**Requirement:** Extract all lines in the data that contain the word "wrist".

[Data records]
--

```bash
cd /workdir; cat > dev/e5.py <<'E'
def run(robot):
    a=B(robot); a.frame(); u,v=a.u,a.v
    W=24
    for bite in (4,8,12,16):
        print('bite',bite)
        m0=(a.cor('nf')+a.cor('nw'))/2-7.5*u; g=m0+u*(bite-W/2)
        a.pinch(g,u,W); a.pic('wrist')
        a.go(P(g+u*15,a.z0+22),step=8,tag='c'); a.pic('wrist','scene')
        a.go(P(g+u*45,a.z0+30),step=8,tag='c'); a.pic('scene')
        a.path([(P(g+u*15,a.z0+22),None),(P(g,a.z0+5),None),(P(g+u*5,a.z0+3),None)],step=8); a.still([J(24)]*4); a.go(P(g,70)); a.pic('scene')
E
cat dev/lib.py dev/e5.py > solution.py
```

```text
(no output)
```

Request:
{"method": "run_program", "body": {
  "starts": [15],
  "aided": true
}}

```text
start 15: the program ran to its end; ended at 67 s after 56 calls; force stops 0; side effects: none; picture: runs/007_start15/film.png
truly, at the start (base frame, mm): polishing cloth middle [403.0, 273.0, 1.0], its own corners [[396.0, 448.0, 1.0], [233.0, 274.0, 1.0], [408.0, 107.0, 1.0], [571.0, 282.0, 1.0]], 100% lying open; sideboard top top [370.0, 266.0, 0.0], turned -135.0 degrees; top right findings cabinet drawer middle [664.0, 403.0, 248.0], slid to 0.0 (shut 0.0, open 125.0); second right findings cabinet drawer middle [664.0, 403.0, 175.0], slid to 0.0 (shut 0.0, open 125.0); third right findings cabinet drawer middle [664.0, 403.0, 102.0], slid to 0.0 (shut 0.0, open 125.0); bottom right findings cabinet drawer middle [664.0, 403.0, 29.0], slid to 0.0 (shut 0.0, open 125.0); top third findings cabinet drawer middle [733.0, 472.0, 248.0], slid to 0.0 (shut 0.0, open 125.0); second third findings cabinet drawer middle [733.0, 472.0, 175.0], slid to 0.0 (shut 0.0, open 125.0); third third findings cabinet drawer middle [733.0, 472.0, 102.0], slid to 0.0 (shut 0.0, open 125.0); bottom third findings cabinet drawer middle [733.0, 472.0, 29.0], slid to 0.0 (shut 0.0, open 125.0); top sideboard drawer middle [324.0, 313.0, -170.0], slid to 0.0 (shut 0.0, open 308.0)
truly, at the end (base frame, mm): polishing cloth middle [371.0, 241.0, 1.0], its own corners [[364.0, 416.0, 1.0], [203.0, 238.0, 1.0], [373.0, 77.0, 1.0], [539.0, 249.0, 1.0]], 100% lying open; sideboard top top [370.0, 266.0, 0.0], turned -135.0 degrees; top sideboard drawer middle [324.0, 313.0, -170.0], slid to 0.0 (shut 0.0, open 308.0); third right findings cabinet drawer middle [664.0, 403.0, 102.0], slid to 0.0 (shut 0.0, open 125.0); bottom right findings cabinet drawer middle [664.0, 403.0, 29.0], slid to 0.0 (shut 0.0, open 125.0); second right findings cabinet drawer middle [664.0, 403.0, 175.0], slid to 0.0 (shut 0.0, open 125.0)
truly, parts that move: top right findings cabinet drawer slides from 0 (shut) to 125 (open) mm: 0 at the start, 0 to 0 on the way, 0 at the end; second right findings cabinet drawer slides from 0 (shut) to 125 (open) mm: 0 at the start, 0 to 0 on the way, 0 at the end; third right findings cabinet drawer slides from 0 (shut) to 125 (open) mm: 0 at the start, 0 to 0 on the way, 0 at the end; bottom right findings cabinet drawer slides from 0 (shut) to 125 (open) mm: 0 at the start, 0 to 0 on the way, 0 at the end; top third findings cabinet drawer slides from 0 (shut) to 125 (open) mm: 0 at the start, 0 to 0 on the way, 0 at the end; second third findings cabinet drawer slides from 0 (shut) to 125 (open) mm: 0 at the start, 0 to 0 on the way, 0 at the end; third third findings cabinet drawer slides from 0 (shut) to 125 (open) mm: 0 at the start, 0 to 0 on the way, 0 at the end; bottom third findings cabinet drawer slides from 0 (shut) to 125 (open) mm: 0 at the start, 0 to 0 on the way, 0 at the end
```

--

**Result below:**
        a.pinch(g,u,W); a.pic('wrist')
        a.go(P(g+u*15,a.z0+22),step=8,tag='c'); a.pic('wrist','scene')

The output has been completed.